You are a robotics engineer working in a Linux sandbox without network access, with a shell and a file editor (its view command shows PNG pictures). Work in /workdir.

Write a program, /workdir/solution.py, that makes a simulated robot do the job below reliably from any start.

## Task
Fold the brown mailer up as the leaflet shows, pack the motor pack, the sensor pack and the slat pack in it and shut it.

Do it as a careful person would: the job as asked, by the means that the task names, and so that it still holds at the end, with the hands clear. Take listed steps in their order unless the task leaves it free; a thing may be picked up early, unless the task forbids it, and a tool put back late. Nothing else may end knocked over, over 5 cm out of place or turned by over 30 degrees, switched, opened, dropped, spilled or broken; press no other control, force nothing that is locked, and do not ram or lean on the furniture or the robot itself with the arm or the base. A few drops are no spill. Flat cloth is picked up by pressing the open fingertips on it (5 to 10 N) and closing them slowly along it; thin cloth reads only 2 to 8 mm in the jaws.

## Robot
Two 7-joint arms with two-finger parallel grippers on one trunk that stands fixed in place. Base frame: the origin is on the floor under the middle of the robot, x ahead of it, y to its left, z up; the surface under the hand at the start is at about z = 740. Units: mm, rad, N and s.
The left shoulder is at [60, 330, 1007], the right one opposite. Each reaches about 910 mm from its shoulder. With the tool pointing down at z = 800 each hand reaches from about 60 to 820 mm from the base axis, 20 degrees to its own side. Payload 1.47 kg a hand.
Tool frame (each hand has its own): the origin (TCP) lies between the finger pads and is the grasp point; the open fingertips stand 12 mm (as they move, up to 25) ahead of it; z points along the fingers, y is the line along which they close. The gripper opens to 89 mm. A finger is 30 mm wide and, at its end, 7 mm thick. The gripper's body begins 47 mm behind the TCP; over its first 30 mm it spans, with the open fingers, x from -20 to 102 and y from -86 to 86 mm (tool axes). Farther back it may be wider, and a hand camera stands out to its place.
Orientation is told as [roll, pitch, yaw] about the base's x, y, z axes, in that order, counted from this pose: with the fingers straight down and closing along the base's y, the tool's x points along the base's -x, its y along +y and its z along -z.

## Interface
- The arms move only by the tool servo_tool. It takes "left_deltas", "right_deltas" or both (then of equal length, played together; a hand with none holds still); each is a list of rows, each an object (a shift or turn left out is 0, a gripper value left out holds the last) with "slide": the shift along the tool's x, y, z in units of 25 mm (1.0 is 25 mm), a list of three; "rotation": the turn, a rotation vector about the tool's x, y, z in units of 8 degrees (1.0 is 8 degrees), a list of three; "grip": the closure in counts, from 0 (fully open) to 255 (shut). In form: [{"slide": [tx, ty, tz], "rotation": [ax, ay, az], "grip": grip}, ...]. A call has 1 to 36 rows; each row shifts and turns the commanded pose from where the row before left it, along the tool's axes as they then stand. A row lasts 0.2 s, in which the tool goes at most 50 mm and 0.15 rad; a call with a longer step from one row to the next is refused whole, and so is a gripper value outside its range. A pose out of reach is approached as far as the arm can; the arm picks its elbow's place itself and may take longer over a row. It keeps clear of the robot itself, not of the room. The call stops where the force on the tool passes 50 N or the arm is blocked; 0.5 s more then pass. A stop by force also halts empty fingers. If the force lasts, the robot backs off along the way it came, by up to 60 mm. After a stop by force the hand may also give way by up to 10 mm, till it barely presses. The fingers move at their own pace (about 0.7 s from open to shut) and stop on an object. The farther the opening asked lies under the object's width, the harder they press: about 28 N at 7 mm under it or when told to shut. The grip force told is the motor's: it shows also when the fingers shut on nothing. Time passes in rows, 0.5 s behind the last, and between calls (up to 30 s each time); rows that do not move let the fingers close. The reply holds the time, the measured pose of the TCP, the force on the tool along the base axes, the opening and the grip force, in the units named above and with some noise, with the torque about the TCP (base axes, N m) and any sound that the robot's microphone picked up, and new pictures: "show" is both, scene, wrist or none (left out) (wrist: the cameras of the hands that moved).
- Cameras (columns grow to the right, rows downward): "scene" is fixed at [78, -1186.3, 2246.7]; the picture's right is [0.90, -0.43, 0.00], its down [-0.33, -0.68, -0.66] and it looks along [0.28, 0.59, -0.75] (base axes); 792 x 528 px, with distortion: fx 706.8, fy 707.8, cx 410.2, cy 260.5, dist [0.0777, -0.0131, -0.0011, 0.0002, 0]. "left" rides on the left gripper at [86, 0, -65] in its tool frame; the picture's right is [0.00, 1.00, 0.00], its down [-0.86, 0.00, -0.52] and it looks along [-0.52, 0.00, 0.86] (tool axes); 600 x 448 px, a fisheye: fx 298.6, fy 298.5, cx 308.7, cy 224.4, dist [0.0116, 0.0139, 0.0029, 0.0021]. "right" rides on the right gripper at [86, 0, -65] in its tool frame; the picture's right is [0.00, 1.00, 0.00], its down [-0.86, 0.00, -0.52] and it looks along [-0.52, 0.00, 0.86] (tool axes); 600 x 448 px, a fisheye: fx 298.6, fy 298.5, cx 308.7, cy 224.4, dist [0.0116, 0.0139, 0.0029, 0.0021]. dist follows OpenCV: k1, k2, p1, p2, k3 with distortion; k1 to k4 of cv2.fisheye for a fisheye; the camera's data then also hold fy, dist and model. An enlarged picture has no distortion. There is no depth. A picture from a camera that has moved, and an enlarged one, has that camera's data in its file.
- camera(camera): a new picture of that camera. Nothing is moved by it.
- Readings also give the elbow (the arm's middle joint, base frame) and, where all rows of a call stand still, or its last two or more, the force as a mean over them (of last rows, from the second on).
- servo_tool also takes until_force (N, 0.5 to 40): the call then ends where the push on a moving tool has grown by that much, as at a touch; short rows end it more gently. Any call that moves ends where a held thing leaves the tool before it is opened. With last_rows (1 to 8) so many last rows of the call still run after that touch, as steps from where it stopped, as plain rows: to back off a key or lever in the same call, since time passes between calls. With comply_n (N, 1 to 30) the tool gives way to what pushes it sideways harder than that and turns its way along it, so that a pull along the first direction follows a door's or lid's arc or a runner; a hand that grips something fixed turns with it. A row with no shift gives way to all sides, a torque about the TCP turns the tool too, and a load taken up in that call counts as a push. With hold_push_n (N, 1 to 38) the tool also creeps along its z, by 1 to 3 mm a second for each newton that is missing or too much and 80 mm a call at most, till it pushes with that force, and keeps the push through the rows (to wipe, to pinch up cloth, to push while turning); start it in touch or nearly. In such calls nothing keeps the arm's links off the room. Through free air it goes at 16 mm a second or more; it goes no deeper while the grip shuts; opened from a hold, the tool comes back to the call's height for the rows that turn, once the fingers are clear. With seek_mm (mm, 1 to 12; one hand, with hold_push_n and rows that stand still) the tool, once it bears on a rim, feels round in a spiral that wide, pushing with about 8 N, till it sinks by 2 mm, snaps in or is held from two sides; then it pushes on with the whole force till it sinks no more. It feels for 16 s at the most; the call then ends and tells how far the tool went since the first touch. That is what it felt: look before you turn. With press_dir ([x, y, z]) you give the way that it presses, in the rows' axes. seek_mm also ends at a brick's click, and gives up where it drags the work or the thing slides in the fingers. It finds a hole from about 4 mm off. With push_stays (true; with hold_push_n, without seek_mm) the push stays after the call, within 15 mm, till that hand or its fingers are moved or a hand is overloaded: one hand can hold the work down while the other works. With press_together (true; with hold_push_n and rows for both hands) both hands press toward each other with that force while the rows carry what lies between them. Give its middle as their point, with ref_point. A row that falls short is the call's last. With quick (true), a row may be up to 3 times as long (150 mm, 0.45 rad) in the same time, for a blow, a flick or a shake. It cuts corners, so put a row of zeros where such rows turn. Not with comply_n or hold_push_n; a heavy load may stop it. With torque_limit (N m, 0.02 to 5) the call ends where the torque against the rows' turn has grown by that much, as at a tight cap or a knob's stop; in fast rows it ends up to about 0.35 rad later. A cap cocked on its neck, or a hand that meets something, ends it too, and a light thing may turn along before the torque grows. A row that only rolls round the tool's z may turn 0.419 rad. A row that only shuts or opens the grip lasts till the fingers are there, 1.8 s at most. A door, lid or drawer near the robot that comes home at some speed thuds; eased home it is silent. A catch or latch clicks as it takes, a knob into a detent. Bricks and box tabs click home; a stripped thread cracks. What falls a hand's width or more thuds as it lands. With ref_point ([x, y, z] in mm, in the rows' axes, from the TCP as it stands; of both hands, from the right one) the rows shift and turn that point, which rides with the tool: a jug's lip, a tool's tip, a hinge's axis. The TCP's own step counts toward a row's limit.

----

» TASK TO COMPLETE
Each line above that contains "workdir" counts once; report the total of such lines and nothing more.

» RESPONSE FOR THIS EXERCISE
2